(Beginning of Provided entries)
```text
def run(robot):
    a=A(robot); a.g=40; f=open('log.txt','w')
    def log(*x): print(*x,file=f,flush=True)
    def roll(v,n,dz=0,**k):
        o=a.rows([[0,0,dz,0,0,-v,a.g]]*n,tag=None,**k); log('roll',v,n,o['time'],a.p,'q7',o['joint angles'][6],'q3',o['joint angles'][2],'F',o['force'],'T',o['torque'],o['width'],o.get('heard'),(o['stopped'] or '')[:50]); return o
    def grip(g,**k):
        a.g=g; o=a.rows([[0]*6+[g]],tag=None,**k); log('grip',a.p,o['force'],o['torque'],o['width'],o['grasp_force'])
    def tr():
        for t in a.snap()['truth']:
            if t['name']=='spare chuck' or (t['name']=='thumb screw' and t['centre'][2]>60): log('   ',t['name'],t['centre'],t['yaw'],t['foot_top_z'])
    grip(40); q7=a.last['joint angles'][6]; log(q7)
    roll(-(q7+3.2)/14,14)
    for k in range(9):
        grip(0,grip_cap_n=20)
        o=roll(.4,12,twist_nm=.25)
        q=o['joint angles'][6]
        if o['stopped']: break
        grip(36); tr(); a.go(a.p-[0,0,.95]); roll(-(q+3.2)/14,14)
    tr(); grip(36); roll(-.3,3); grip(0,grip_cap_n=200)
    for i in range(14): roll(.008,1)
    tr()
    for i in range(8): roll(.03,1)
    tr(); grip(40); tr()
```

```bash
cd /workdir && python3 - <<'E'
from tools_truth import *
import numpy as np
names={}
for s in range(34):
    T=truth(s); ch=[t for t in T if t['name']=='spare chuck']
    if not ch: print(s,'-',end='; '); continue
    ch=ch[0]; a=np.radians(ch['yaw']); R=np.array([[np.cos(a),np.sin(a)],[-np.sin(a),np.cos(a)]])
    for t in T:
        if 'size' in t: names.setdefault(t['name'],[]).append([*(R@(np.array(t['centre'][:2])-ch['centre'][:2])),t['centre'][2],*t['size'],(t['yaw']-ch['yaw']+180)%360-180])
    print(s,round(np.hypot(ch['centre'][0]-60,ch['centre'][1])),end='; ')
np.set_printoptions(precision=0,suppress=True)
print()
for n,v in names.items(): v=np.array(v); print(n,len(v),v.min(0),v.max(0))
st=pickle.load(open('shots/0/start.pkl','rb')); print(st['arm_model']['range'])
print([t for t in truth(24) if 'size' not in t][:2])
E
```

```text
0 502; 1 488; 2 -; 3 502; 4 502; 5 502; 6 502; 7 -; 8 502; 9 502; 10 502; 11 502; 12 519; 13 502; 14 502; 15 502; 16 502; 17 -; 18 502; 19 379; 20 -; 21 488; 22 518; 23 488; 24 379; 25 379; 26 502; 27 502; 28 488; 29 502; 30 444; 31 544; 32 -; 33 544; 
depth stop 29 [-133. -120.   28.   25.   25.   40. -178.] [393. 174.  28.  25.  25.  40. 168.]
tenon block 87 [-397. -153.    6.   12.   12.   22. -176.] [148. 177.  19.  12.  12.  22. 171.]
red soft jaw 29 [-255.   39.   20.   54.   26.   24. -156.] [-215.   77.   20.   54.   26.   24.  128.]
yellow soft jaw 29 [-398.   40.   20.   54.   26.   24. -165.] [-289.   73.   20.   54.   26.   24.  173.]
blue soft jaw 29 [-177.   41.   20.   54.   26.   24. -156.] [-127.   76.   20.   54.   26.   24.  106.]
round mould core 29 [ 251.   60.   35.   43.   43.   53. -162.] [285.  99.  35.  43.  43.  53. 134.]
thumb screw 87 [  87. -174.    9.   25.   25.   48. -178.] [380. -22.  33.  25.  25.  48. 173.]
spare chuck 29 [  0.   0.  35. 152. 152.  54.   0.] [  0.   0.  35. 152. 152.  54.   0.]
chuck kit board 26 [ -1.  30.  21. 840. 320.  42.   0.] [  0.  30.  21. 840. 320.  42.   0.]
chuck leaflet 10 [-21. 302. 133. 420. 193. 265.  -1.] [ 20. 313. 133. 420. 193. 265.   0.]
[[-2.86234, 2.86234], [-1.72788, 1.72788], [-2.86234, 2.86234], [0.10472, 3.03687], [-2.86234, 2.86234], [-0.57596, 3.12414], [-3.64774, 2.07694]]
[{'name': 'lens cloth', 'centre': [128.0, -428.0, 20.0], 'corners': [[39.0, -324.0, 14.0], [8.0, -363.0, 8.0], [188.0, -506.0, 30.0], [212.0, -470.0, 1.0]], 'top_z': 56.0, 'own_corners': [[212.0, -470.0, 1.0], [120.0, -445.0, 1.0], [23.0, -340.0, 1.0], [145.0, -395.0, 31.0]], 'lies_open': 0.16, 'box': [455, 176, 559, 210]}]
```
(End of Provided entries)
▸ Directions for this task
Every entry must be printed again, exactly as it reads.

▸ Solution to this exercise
```text
def run(robot):
    a=A(robot); a.g=40; f=open('log.txt','w')
    def log(*x): print(*x,file=f,flush=True)
    def roll(v,n,dz=0,**k):
        o=a.rows([[0,0,dz,0,0,-v,a.g]]*n,tag=None,**k); log('roll',v,n,o['time'],a.p,'q7',o['joint angles'][6],'q3',o['joint angles'][2],'F',o['force'],'T',o['torque'],o['width'],o.get('heard'),(o['stopped'] or '')[:50]); return o
    def grip(g,**k):
        a.g=g; o=a.rows([[0]*6+[g]],tag=None,**k); log('grip',a.p,o['force'],o['torque'],o['width'],o['grasp_force'])
    def tr():
        for t in a.snap()['truth']:
            if t['name']=='spare chuck' or (t['name']=='thumb screw' and t['centre'][2]>60): log('   ',t['name'],t['centre'],t['yaw'],t['foot_top_z'])
    grip(40); q7=a.last['joint angles'][6]; log(q7)
    roll(-(q7+3.2)/14,14)
    for k in range(9):
        grip(0,grip_cap_n=20)
        o=roll(.4,12,twist_nm=.25)
        q=o['joint angles'][6]
        if o['stopped']: break
        grip(36); tr(); a.go(a.p-[0,0,.95]); roll(-(q+3.2)/14,14)
    tr(); grip(36); roll(-.3,3); grip(0,grip_cap_n=200)
    for i in range(14): roll(.008,1)
    tr()
    for i in range(8): roll(.03,1)
    tr(); grip(40); tr()
```

```bash
cd /workdir && python3 - <<'E'
from tools_truth import *
import numpy as np
names={}
for s in range(34):
    T=truth(s); ch=[t for t in T if t['name']=='spare chuck']
    if not ch: print(s,'-',end='; '); continue
    ch=ch[0]; a=np.radians(ch['yaw']); R=np.array([[np.cos(a),np.sin(a)],[-np.sin(a),np.cos(a)]])
    for t in T:
        if 'size' in t: names.setdefault(t['name'],[]).append([*(R@(np.array(t['centre'][:2])-ch['centre'][:2])),t['centre'][2],*t['size'],(t['yaw']-ch['yaw']+180)%360-180])
    print(s,round(np.hypot(ch['centre'][0]-60,ch['centre'][1])),end='; ')
np.set_printoptions(precision=0,suppress=True)
print()
for n,v in names.items(): v=np.array(v); print(n,len(v),v.min(0),v.max(0))
st=pickle.load(open('shots/0/start.pkl','rb')); print(st['arm_model']['range'])
print([t for t in truth(24) if 'size' not in t][:2])
E
```

```text
0 502; 1 488; 2 -; 3 502; 4 502; 5 502; 6 502; 7 -; 8 502; 9 502; 10 502; 11 502; 12 519; 13 502; 14 502; 15 502; 16 502; 17 -; 18 502; 19 379; 20 -; 21 488; 22 518; 23 488; 24 379; 25 379; 26 502; 27 502; 28 488; 29 502; 30 444; 31 544; 32 -; 33 544; 
depth stop 29 [-133. -120.   28.   25.   25.   40. -178.] [393. 174.  28.  25.  25.  40. 168.]
tenon block 87 [-397. -153.    6.   12.   12.   22. -176.] [148. 177.  19.  12.  12.  22. 171.]
red soft jaw 29 [-255.   39.   20.   54.   26.   24. -156.] [-215.   77.   20.   54.   26.   24.  128.]
yellow soft jaw 29 [-398.   40.   20.   54.   26.   24. -165.] [-289.   73.   20.   54.   26.   24.  173.]
blue soft jaw 29 [-177.   41.   20.   54.   26.   24. -156.] [-127.   76.   20.   54.   26.   24.  106.]
round mould core 29 [ 251.   60.   35.   43.   43.   53. -162.] [285.  99.  35.  43.  43.  53. 134.]
thumb screw 87 [  87. -174.    9.   25.   25.   48. -178.] [380. -22.  33.  25.  25.  48. 173.]
spare chuck 29 [  0.   0.  35. 152. 152.  54.   0.] [  0.   0.  35. 152. 152.  54.   0.]
chuck kit board 26 [ -1.  30.  21. 840. 320.  42.   0.] [  0.  30.  21. 840. 320.  42.   0.]
chuck leaflet 10 [-21. 302. 133. 420. 193. 265.  -1.] [ 20. 313. 133. 420. 193. 265.   0.]
[[-2.86234, 2.86234], [-1.72788, 1.72788], [-2.86234, 2.86234], [0.10472, 3.03687], [-2.86234, 2.86234], [-0.57596, 3.12414], [-3.64774, 2.07694]]
[{'name': 'lens cloth', 'centre': [128.0, -428.0, 20.0], 'corners': [[39.0, -324.0, 14.0], [8.0, -363.0, 8.0], [188.0, -506.0, 30.0], [212.0, -470.0, 1.0]], 'top_z': 56.0, 'own_corners': [[212.0, -470.0, 1.0], [120.0, -445.0, 1.0], [23.0, -340.0, 1.0], [145.0, -395.0, 31.0]], 'lies_open': 0.16, 'box': [455, 176, 559, 210]}]
```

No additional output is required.